一方、Court of Master Sommeliersの試験は、特に上級レベルでは、実践的なスキルに重点が置かれています。入門レベルでは筆記試験が含まれますが、重要視されるのがサービスとテイスティングの要素です。Certified Sommelier Examでは、ボトルのデカンタージュや特定の料理に合うワインの推薦など、サービスを行う必要があります。ブラインドテイスティングは特に難易度が高く、ブドウの品種、産地、ヴィンテージを答える必要があります。最終的なMaster Sommelier試験では、6種のワインの的確なブラインドテイスティングと、サービス場面での複雑なワインのシナリオを圧力下で処理する能力を試すサービス試験が含まれます。

キャリア: 教育 vs サービス

WSETとCourt of Master Sommeliersが提供するキャリアパスにも重要な違いがあります。WSETは、ワインバイヤー、教育者、ジャーナリストなど、ワイン業界に進出しようとする方に選ばれる傾向があります。理論と詳細なワイン知識に重点を置いているため、ワイン醸造・栽培や産地に対する深い理解が必要な職種に興味がある方に適しています。多くのWSET修了生は、ワインマーケティング、貿易、さらにはワイン醸造の分野で働くことが多いです。特にWSETディプロマは、ワイン業界で非常に評価が高く、高いレベルのポジションの要件となることもあります。

一方、Court of Master Sommeliersは、特に高級レストランで働きたいと考えている方を対象としています。ミシュラン星付きレストランのソムリエになりたい、またそのようなワインプログラムを管理したいと考えている方には、CMSの受講が適しています。CMSプログラムを通じて習得するサービススキルは卓越しており、MSの称号はワインの世界で最も権威あるものの一つです。このレベルに達したソムリエは、ワインディレクターやコンサルタント、または自分のレストランを開くこともあります。

結論: どちらの道があなたに最適か?

WSETとCourt of Master Sommeliersのどちらを選ぶかは、各々のキャリアプランや個人の気質、興味に左右されます。ワインの理論に情熱を持ち、ワイン醸造や産地の複雑な仕組みを探求したい方には、WSETが最適な体系的でロジカルな教育を提供します。一方、ワインサービスの芸術に魅了され、飲食業界でのキャリアを築きたい方には、Court of Master Sommeliersが実践的なスキルを提供します。
また、両認定の焦点が異なるため、多くの方が両方を受講し、WSETコースで得た主に理論的な知識を、マスターソムリエプログラムのより実践的な知識と統合しています。

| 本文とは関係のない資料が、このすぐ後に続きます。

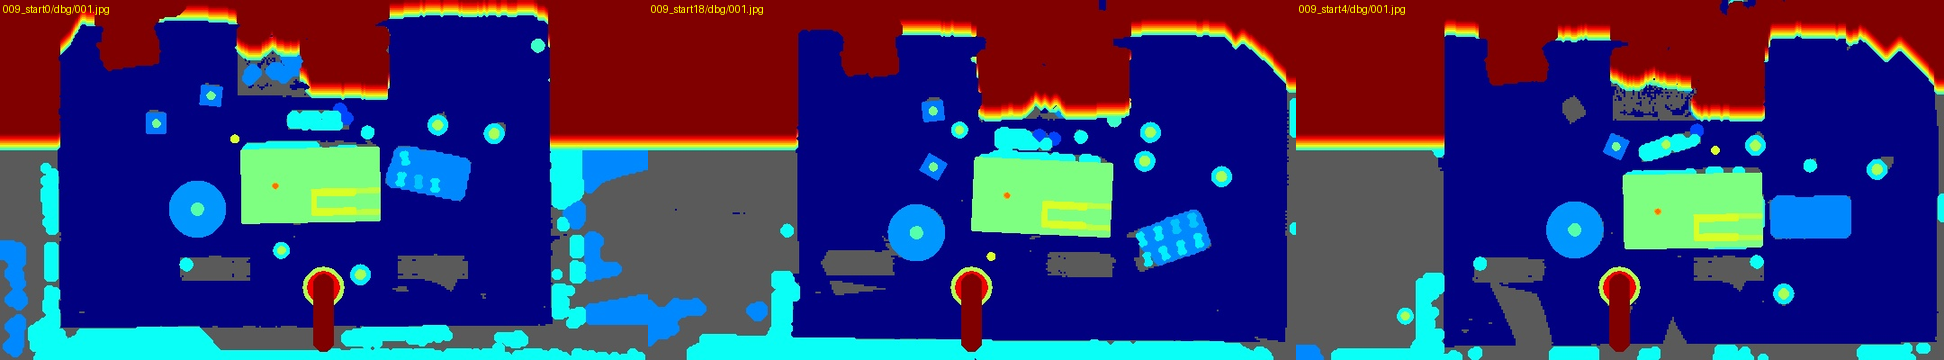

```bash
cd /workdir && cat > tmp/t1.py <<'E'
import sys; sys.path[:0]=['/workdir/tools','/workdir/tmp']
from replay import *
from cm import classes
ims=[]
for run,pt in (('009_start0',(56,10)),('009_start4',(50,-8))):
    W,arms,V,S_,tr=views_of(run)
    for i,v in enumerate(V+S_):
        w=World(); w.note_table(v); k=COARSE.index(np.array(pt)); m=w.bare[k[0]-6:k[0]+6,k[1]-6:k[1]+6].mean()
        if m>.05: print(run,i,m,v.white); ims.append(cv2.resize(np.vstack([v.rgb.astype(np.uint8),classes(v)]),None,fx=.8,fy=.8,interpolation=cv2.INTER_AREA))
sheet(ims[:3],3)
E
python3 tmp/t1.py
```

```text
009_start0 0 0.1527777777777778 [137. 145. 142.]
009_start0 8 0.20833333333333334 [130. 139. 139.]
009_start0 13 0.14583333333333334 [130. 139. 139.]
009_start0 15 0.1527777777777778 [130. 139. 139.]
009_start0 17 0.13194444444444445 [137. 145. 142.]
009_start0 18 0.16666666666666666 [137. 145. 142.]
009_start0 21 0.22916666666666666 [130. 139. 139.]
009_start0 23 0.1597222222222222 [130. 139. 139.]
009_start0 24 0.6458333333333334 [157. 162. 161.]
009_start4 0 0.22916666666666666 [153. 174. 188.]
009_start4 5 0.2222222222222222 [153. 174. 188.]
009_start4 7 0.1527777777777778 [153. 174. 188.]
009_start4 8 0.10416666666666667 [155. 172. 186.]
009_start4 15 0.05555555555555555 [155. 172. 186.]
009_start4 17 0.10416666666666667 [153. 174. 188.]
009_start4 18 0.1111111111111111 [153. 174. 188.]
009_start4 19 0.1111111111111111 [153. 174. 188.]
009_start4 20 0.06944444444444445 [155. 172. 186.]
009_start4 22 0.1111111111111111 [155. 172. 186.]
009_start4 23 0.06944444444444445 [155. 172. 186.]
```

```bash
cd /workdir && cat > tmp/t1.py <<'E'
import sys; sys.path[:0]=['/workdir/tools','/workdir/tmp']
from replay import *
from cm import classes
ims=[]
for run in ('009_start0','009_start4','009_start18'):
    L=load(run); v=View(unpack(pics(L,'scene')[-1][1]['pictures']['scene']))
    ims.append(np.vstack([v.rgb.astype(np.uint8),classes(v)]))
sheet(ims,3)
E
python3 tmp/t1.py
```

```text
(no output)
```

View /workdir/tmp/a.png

両プログラムとも世界的に評価が高く、どちらの道を選んでも、ワインエキスパートになるための重要な一歩を踏み出すことができます。

著者紹介

Ettore Donadeo(エットレ・ドナデオ)

Ettore Donadeo(エットレ・ドナデオ)

アンコナ、マルケ州、イタリア生まれイタリア育ち。使用言語はイタリア語・英語・フランス語・関西弁。イタリアの大学で日本語学科を専攻。大学時代に1年間日本に交換留学した際に日本文化に魅せられ、卒業後2008年に再来日。日本とイタリアをつなぐ仕事がしたいと思い、ワイン業界へ転身。WSET Level2からワインの勉強を始め2017年にDiplomaを取得。2017年までワイン専門の酒屋で経験を積み、その後キャプランワインアカデミーに入社。